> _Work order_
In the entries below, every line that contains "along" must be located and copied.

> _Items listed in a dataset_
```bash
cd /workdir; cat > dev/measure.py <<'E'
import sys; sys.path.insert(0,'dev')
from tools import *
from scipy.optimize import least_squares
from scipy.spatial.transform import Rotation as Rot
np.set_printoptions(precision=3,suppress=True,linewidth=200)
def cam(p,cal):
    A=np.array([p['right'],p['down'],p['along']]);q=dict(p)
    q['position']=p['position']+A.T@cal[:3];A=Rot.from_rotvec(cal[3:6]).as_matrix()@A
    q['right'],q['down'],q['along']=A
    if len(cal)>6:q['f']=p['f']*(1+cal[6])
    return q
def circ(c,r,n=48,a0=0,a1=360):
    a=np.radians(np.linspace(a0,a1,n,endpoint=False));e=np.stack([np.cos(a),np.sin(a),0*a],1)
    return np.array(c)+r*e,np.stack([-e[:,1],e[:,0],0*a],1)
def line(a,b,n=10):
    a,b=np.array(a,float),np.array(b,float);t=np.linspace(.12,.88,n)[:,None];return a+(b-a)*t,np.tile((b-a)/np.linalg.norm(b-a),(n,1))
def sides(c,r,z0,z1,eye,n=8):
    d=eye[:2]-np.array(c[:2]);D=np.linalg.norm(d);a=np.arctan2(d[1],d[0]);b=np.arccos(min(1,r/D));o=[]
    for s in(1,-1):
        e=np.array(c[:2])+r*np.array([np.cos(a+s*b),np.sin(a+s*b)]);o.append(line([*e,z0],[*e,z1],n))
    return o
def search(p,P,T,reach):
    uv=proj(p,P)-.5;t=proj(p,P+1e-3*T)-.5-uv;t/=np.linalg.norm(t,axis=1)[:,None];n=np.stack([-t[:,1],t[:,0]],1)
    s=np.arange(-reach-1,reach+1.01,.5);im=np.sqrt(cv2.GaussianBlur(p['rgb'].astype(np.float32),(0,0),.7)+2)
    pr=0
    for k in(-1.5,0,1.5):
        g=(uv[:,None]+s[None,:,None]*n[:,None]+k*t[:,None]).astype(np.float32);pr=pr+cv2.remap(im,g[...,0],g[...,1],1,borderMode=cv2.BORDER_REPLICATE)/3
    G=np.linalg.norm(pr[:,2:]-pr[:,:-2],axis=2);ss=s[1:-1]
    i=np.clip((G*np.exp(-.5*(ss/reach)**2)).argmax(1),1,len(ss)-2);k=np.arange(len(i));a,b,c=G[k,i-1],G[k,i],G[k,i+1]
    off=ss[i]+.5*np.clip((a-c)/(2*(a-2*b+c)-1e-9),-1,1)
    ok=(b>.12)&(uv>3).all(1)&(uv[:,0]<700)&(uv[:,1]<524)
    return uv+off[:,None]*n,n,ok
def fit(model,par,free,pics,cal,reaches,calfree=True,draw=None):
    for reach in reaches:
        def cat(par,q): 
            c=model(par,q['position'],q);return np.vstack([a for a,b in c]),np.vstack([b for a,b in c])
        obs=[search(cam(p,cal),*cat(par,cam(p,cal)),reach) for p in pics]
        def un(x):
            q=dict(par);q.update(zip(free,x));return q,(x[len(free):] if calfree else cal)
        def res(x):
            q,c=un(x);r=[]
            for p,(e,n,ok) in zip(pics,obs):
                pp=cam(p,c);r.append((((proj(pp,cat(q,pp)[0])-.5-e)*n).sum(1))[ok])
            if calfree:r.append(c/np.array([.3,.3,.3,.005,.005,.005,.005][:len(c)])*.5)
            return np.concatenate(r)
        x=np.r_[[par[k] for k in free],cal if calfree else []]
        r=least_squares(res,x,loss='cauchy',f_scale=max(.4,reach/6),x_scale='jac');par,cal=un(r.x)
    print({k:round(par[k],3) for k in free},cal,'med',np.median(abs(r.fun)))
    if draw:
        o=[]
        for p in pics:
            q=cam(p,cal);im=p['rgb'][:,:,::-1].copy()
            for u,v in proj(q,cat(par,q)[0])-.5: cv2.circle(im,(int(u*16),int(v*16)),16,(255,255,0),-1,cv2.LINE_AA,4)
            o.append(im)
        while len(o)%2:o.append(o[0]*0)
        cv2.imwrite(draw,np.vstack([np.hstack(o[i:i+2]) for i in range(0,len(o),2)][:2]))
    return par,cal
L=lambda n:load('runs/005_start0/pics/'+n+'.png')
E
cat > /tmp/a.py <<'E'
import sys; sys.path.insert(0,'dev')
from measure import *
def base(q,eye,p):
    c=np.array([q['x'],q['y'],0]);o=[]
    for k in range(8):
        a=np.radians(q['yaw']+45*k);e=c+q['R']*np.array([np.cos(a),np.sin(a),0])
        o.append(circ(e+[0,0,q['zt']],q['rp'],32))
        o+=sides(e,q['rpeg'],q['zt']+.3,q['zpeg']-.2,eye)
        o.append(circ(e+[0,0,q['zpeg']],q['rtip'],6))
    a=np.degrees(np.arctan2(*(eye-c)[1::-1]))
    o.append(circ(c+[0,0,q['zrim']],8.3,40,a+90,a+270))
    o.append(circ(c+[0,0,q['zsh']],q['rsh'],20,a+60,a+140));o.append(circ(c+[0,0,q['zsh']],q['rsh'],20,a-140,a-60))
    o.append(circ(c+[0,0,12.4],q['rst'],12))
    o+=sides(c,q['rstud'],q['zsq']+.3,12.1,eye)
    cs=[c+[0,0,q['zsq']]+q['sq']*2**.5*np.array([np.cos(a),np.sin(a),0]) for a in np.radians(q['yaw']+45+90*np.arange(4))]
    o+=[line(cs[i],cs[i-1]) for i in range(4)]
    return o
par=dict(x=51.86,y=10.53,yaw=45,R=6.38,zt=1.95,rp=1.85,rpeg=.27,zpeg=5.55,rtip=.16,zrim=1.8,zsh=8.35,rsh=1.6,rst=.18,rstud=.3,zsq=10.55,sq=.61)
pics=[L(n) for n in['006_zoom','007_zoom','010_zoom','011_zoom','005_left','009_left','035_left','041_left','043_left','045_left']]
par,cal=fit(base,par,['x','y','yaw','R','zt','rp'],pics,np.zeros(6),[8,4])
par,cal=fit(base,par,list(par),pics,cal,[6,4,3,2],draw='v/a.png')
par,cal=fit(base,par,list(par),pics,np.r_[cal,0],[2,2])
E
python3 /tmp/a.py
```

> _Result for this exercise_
    A=np.array([p['right'],p['down'],p['along']]);q=dict(p)
    q['right'],q['down'],q['along']=A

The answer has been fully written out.